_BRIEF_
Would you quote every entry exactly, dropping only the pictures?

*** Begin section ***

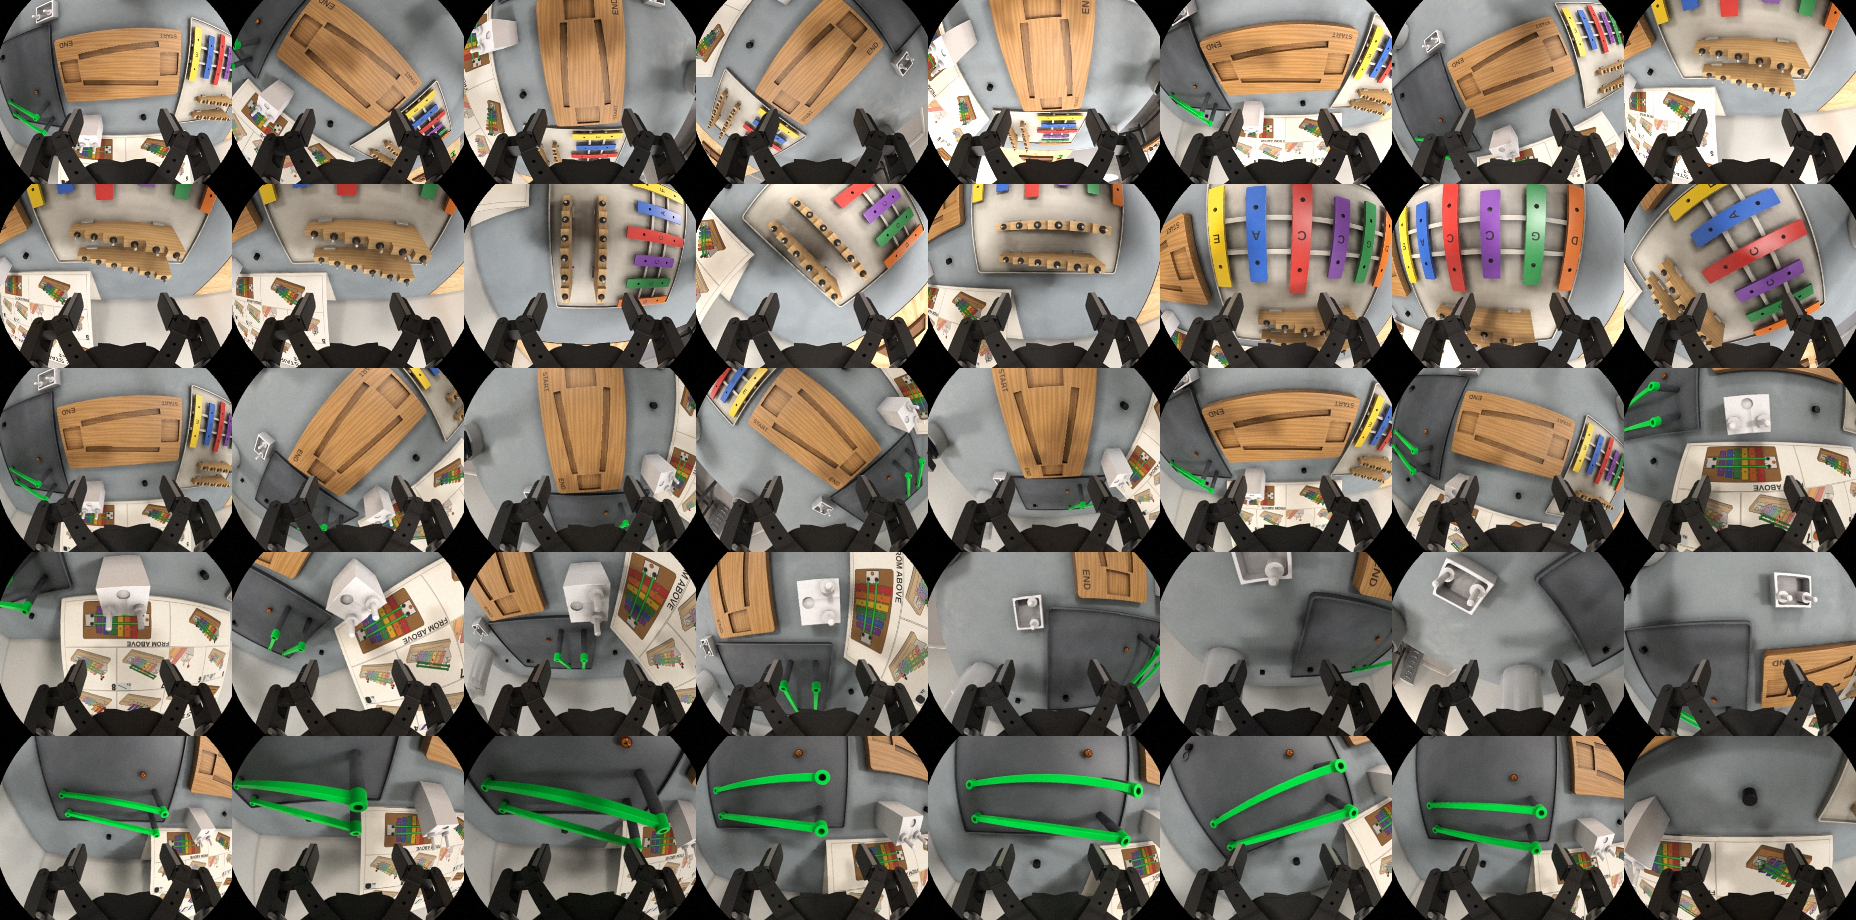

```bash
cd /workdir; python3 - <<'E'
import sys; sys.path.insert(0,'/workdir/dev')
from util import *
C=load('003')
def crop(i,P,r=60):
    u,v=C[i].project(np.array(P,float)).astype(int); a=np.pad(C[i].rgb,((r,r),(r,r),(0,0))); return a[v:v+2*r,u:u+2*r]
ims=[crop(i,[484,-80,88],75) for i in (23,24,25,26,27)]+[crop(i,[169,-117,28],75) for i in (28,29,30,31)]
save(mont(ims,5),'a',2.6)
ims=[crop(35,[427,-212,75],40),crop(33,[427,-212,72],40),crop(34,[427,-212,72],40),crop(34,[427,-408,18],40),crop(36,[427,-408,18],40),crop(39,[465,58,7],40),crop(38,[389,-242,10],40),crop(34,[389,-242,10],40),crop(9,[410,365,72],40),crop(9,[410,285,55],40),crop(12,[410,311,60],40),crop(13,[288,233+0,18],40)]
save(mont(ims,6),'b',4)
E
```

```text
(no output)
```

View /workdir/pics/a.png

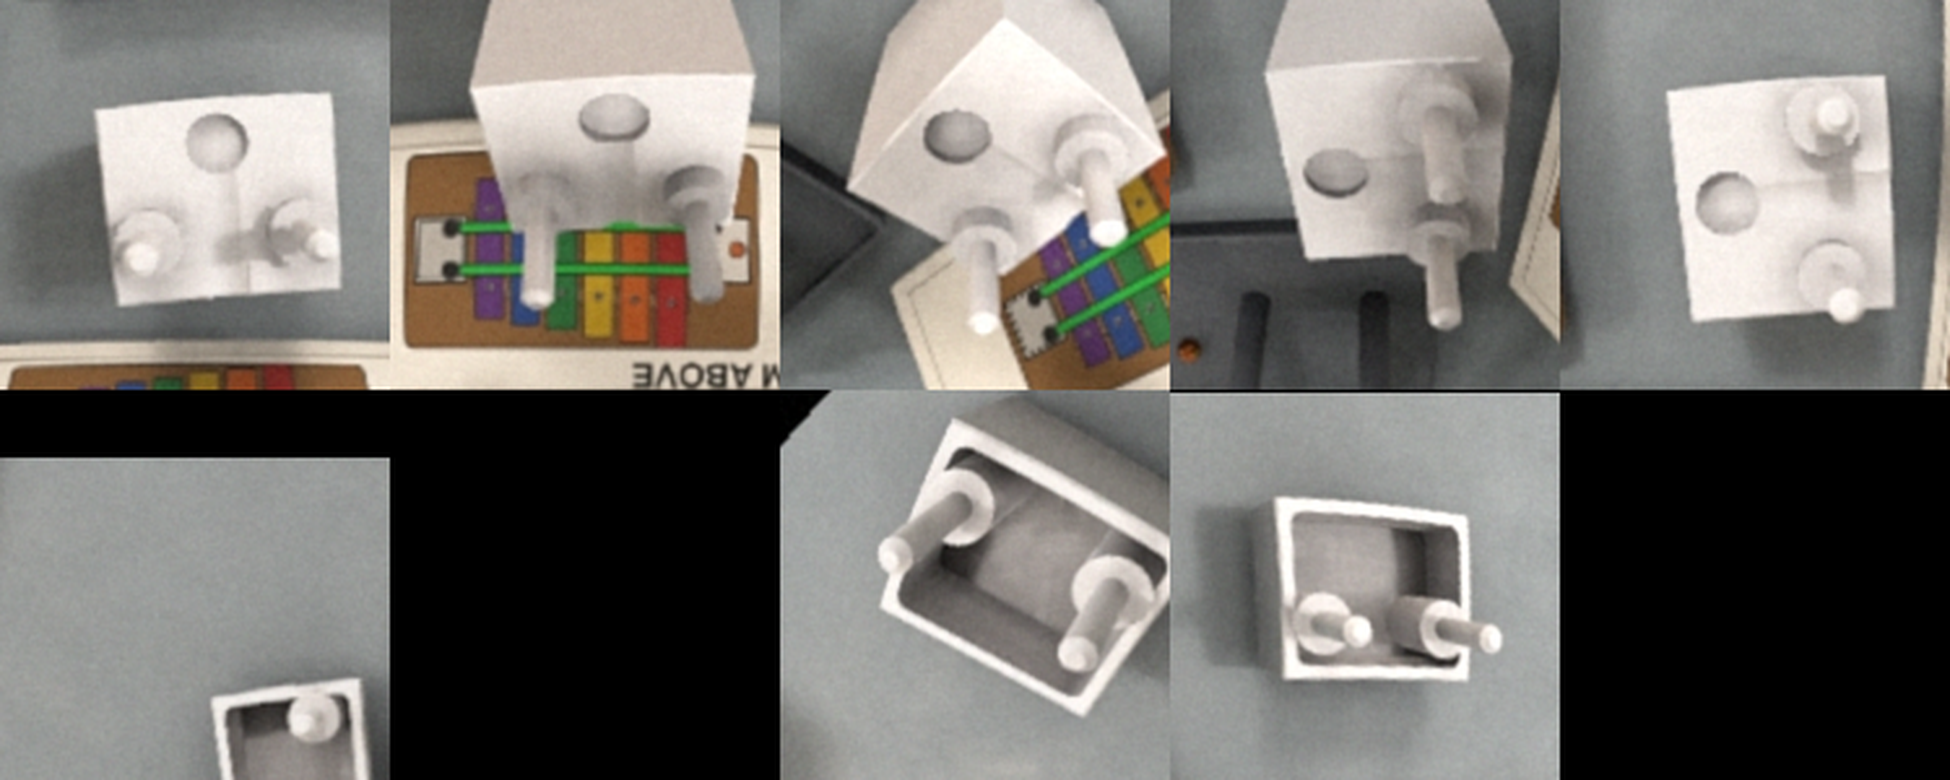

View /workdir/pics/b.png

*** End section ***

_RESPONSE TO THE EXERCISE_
```bash
cd /workdir; python3 - <<'E'
import sys; sys.path.insert(0,'/workdir/dev')
from util import *
C=load('003')
def crop(i,P,r=60):
    u,v=C[i].project(np.array(P,float)).astype(int); a=np.pad(C[i].rgb,((r,r),(r,r),(0,0))); return a[v:v+2*r,u:u+2*r]
ims=[crop(i,[484,-80,88],75) for i in (23,24,25,26,27)]+[crop(i,[169,-117,28],75) for i in (28,29,30,31)]
save(mont(ims,5),'a',2.6)
ims=[crop(35,[427,-212,75],40),crop(33,[427,-212,72],40),crop(34,[427,-212,72],40),crop(34,[427,-408,18],40),crop(36,[427,-408,18],40),crop(39,[465,58,7],40),crop(38,[389,-242,10],40),crop(34,[389,-242,10],40),crop(9,[410,365,72],40),crop(9,[410,285,55],40),crop(12,[410,311,60],40),crop(13,[288,233+0,18],40)]
save(mont(ims,6),'b',4)
E
```

```text
(no output)
```

View /workdir/pics/a.png


View /workdir/pics/b.png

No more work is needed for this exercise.